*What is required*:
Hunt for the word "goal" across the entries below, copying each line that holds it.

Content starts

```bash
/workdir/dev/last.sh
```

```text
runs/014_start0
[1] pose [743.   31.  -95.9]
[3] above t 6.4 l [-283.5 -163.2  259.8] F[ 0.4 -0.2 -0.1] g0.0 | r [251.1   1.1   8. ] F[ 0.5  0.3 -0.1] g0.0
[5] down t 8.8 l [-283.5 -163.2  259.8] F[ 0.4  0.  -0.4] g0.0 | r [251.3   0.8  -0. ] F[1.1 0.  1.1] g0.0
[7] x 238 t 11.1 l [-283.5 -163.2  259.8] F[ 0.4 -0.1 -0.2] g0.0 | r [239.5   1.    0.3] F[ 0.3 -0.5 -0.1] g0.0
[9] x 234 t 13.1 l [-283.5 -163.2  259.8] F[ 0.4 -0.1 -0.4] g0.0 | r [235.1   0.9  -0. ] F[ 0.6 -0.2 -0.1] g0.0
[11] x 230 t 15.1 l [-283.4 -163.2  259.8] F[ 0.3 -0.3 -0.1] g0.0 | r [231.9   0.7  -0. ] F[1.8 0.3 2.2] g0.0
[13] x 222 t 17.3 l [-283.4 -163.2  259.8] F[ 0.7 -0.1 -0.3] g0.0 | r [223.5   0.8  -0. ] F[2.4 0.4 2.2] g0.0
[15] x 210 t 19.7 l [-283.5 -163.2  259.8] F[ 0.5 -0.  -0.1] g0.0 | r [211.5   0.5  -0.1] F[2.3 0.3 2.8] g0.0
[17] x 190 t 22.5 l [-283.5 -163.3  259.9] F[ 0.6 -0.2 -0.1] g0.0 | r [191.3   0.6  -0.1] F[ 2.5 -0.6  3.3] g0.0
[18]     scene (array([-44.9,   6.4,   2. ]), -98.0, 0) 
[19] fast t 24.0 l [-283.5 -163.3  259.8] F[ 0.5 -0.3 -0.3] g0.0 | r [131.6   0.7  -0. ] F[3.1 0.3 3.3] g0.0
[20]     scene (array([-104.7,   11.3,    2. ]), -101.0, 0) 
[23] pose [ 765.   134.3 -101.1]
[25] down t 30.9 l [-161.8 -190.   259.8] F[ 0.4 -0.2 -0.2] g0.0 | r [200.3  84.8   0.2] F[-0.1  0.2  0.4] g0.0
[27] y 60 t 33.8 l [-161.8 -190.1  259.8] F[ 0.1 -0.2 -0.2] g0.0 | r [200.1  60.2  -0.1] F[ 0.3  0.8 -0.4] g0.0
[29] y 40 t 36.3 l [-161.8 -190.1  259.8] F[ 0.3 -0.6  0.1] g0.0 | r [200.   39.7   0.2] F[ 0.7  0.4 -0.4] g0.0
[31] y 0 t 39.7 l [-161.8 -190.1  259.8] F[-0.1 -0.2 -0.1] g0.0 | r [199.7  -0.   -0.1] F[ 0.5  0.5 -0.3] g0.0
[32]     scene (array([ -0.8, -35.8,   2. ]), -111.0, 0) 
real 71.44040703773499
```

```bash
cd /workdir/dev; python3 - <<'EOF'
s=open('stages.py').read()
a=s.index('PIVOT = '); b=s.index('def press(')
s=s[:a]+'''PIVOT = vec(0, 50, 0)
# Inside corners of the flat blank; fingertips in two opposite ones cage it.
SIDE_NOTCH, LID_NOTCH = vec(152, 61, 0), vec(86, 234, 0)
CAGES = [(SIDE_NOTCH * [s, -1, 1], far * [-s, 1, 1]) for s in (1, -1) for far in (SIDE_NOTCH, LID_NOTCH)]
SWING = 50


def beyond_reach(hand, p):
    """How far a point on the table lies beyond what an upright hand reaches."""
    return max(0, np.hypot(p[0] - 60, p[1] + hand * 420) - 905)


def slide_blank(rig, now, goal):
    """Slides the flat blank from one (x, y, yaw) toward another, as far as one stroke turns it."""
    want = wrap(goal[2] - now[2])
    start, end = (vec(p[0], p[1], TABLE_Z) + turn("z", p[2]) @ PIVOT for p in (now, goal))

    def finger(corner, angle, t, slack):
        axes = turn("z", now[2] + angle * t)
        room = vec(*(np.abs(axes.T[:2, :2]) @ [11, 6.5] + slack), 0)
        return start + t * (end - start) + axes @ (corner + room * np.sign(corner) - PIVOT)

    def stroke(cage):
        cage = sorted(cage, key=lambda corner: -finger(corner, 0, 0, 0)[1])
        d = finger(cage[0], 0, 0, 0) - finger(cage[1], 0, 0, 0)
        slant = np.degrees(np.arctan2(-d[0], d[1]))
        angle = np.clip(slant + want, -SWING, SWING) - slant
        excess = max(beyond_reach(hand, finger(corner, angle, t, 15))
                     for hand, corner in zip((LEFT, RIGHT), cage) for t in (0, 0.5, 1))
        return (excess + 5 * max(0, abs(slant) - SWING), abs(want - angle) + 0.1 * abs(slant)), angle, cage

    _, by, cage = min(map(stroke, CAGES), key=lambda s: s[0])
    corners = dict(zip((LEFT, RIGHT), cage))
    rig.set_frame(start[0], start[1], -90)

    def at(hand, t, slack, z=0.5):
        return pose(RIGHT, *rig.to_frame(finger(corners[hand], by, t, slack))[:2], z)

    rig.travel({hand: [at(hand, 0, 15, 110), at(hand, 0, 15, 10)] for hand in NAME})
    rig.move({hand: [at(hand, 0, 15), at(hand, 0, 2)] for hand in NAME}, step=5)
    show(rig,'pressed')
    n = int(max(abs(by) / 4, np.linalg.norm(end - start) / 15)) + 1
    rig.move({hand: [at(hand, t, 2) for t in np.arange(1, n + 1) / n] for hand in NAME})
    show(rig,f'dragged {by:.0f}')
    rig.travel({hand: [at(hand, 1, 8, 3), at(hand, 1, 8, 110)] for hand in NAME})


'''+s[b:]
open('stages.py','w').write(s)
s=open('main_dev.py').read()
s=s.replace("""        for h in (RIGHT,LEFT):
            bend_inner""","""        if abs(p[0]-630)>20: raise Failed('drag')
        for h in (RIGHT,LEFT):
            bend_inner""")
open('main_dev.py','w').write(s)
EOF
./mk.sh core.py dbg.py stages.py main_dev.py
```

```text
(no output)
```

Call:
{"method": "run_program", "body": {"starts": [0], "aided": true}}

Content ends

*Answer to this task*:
def slide_blank(rig, now, goal):
    want = wrap(goal[2] - now[2])
    start, end = (vec(p[0], p[1], TABLE_Z) + turn("z", p[2]) @ PIVOT for p in (now, goal))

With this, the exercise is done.